Meantime the world should see the first PowerPC-based Amiga by the beginning of 1997, according to Petro Tyschtschenko, president of Amiga Technologies GmbH. Although best known for games-playing because of its provenance, the Amiga A4000 computer is actually a high-quality graphics workstation capable of far more than playing games in 24-bit colour. Cleveland Constabulary in the UK, for example, has used the Amiga to develop a low-cost multimedia information network for its 1,500 of its officers. But whether the first of the new generation machines, dubbed Power Amigas, will be straight clones of the PowerPC standard – the PowerPC Platform – is still an open question, as the Escom subsidiary debates the best way to maintain backwards compatibility with applications. The company is also in discussion with Motorola Inc on the practicalities of building a variant of the PowerPC 604 processor that also includes a 68000 core on board. This would ease Amiga’s transition to the new RISC architecture.

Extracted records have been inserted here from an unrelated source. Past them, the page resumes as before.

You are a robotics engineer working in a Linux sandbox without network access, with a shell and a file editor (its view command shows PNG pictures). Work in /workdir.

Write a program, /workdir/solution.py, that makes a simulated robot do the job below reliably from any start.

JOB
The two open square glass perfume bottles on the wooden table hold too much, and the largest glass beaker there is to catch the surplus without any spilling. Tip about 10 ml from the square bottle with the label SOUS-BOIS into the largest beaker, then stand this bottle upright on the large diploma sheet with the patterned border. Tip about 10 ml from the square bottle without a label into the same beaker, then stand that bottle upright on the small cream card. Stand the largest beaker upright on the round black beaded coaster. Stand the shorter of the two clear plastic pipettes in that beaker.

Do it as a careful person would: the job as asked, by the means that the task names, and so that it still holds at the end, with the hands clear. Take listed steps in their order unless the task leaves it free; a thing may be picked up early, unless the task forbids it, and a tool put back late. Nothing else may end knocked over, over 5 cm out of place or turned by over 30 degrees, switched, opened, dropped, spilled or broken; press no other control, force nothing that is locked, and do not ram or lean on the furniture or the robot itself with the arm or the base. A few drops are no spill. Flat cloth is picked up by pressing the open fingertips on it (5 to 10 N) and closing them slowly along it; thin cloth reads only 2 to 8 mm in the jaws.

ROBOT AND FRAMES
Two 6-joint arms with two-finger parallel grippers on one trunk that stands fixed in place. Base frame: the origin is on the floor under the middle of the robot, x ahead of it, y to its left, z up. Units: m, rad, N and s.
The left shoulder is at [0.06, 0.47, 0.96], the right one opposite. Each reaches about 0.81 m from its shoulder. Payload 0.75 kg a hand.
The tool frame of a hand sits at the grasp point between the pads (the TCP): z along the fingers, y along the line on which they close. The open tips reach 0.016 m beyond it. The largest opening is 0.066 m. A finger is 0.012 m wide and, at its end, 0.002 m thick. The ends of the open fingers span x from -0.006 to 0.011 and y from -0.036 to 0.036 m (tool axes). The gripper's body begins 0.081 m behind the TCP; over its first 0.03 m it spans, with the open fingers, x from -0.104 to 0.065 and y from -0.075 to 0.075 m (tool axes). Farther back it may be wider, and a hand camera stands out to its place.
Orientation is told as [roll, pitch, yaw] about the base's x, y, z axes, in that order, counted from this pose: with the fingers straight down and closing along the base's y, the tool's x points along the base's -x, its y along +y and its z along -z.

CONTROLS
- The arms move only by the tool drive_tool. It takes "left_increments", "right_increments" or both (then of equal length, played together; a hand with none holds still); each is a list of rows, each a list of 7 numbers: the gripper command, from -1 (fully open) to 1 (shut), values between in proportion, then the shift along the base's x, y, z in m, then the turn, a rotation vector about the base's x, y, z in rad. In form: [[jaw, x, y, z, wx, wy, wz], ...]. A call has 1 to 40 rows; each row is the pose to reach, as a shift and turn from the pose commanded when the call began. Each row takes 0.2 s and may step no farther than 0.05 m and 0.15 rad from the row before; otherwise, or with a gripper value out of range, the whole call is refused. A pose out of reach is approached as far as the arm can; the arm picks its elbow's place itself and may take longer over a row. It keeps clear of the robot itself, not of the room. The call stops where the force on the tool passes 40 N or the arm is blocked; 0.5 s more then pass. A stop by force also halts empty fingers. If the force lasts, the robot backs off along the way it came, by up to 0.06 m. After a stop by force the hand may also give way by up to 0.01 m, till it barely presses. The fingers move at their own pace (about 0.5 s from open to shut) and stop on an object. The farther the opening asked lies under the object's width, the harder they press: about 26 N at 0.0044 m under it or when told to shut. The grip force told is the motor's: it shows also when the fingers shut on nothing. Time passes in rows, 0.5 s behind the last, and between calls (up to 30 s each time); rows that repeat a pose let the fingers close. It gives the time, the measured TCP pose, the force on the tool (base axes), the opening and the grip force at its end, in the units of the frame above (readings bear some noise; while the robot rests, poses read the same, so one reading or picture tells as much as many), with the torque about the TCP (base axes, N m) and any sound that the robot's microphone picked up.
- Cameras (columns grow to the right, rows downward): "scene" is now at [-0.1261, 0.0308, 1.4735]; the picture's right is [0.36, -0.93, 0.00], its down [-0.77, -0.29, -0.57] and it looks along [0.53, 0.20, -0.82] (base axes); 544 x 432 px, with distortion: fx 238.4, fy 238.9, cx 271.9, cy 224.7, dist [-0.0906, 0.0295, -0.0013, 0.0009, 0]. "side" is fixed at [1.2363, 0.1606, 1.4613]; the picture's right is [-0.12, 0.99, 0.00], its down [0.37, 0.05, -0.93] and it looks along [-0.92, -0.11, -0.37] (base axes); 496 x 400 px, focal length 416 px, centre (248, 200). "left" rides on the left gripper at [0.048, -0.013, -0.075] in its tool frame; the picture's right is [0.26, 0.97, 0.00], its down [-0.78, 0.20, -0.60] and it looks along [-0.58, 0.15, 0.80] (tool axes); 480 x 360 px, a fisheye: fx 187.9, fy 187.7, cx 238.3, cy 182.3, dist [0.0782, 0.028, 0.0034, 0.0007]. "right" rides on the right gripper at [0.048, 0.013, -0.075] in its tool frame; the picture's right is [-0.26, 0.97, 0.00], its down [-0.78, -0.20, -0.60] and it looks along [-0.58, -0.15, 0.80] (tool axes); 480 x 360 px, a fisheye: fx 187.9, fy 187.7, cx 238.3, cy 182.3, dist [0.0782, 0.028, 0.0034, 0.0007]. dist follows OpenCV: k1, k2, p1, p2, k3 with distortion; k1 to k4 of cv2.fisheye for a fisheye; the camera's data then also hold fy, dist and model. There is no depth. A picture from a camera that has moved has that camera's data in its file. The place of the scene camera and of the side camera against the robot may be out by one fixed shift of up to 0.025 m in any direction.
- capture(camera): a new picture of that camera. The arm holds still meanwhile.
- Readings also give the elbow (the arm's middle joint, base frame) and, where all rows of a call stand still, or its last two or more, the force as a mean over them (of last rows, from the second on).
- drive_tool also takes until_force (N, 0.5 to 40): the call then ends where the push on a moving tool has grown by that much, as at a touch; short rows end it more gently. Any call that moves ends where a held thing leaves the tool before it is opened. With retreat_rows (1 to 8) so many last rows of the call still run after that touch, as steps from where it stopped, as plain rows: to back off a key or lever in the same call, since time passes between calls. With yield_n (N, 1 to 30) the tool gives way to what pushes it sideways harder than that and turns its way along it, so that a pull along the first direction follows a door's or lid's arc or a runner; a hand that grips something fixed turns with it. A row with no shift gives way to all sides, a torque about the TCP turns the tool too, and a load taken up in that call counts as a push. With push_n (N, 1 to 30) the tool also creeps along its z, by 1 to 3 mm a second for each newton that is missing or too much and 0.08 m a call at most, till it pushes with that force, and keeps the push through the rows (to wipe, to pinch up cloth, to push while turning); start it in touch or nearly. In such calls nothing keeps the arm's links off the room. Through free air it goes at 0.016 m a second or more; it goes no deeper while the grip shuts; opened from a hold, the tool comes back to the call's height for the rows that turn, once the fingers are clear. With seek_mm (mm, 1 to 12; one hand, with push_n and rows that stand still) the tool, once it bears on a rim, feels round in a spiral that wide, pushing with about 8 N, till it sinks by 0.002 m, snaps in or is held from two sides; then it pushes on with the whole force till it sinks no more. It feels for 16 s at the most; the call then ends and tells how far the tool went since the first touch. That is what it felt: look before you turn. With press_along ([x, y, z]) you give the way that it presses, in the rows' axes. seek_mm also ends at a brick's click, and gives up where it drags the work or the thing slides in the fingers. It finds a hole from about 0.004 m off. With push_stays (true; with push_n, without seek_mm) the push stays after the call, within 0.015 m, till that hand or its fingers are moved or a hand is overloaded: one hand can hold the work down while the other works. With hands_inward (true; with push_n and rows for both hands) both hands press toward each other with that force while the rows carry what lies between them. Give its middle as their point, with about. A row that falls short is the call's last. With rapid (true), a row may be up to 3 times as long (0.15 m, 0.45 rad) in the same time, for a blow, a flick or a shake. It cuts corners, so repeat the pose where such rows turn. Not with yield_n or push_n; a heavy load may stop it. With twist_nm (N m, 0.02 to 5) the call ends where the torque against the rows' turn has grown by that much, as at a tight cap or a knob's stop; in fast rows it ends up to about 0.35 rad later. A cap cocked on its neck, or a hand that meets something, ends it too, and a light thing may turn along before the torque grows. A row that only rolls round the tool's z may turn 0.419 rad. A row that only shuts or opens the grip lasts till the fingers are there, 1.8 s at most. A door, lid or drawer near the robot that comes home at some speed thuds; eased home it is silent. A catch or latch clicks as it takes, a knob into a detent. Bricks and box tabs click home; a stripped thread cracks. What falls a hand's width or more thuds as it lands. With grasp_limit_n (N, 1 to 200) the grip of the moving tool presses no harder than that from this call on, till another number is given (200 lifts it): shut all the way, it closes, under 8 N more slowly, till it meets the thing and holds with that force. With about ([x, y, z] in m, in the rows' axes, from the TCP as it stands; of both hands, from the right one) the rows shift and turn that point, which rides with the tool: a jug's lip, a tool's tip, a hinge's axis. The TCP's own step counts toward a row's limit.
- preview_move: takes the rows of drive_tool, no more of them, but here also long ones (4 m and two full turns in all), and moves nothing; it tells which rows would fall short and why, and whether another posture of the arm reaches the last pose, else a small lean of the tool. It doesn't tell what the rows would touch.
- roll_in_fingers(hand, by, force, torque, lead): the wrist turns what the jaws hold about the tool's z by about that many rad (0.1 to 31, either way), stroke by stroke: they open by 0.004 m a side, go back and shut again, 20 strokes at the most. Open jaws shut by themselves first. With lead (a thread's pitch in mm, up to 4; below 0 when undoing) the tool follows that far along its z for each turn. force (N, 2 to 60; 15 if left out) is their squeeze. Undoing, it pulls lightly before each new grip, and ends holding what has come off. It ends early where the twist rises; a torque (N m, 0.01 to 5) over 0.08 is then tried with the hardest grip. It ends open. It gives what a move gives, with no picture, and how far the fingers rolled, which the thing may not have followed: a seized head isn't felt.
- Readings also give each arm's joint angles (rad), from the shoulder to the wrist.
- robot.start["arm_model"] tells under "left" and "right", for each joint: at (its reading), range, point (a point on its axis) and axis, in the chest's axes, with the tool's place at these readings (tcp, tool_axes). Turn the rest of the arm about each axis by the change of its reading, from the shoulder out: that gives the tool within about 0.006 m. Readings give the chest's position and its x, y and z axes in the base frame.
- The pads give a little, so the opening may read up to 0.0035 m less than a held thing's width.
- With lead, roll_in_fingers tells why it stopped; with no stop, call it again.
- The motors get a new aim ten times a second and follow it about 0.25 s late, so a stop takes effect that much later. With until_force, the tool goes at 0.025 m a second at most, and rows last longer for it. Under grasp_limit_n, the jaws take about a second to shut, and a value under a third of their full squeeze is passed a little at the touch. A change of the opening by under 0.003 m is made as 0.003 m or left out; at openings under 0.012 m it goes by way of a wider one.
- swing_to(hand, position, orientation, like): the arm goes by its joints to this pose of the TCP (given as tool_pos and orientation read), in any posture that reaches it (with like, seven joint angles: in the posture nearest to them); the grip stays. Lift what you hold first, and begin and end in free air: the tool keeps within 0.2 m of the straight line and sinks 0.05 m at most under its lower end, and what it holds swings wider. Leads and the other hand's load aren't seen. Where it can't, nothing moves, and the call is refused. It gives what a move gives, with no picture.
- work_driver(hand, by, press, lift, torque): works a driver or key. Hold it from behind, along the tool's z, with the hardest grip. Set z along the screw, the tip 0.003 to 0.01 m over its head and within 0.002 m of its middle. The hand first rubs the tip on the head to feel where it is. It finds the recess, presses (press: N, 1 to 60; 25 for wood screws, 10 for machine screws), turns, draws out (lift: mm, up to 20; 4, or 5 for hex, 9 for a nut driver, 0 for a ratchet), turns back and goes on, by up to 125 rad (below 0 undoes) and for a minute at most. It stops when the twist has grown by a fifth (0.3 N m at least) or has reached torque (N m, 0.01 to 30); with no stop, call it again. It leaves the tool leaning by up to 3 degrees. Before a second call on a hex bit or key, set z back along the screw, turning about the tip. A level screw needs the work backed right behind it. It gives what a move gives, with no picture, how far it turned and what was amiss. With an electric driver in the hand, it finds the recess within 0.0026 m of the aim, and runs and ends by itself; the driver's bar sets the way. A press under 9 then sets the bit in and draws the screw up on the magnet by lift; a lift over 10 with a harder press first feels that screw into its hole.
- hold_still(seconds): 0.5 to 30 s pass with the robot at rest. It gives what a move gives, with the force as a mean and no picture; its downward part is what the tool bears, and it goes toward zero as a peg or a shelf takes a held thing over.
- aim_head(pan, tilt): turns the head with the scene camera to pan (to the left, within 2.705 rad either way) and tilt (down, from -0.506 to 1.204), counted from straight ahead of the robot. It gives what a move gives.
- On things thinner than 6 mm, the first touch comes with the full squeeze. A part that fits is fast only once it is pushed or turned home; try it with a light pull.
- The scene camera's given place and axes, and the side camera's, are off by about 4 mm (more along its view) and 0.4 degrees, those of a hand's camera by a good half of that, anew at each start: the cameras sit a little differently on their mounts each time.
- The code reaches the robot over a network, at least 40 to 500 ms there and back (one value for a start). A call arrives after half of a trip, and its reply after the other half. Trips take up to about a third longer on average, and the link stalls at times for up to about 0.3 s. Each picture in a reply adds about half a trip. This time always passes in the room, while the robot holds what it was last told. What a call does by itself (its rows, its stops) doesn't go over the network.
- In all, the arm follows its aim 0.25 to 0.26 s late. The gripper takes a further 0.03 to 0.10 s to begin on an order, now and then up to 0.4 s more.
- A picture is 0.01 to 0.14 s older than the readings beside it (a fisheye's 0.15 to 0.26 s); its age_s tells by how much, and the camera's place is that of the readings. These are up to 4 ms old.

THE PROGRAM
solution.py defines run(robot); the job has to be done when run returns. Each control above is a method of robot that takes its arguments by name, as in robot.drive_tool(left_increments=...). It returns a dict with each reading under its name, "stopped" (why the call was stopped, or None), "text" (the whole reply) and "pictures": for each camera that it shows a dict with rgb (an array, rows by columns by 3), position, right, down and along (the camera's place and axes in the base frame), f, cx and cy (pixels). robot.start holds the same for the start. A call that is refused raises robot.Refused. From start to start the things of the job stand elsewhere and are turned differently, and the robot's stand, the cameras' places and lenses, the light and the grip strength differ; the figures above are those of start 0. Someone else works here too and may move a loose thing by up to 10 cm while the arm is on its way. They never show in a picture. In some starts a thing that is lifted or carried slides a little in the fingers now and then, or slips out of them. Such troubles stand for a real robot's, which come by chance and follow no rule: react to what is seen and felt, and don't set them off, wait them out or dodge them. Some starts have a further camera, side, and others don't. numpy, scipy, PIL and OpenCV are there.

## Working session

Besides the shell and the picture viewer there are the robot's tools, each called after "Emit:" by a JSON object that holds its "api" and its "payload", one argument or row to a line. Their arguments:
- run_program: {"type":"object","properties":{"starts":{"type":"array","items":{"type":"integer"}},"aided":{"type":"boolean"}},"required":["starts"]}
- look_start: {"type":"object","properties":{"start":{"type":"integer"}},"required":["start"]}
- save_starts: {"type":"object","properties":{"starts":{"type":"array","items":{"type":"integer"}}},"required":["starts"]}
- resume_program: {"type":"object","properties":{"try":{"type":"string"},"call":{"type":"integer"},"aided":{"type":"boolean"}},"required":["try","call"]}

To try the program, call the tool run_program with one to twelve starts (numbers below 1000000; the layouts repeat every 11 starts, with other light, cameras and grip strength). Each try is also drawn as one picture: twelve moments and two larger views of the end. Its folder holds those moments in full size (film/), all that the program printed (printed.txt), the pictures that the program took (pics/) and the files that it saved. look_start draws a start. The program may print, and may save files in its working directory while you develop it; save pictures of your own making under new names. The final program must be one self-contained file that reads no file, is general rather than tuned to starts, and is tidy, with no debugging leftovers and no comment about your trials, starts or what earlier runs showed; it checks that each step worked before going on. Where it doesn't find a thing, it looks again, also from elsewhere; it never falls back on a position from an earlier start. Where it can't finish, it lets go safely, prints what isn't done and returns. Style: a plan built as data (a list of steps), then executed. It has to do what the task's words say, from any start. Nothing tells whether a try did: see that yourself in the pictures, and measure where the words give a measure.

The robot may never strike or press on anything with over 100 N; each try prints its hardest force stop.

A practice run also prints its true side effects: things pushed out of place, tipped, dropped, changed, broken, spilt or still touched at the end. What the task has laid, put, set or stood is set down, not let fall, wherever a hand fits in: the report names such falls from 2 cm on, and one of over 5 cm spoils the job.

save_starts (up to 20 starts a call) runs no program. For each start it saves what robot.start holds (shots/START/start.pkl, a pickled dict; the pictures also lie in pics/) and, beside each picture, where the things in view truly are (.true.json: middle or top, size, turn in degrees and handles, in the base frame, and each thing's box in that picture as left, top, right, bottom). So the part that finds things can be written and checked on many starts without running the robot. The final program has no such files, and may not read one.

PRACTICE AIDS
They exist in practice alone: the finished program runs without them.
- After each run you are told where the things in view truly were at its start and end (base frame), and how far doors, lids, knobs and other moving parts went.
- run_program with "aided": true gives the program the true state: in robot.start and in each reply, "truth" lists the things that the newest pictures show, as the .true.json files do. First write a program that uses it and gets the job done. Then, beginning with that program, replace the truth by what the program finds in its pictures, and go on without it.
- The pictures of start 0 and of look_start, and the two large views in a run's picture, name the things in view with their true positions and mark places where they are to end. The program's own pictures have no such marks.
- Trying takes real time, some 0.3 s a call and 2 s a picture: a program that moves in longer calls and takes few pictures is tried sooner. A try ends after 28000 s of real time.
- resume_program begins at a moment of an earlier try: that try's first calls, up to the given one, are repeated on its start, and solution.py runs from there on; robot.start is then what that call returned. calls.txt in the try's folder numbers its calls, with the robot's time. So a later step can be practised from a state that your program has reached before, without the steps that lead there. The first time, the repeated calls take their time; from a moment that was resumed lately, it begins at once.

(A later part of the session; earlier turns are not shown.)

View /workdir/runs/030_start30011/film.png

Whether such a hybrid chip can or will be built in time to satisfy Amiga Technologies’ tight deadlines remains to be seen, so the company is also pursuing the software emulation path. The Escom AG subsidiary acknowledged that Amiga is talking to Apple about using its 68000 emulation technology, but said that it is also talking to alternative emulator software providers. Running existing Amiga applications on a plain PowerPC Platform will be tough – the Amiga contains a number of proprietary support chips the software expect to be present. In the first instance, therefore, it seems likely that the Power Amigas will be a superset containing these extra chips. The first models will also have to incorporate Amiga’s proprietary bus so existing peripherals can be used. However Amiga said that the intention is to wean application developers away from accessing the hardware directly so that newer applications will be hardware-independent. Tyschtschenko says his company intends to licence the Amiga DOS version 4.1 actively to other computer companies; the eventual aim is to have a shrink-wrapped version available in the shops for PowerPC Platform users to buy. He is clear that the Amiga’s strength is in its software – though asked whether in a few years time Amiga Technologies will just be a software house, he answers frankly I don’t know, I don’t have a crystal ball.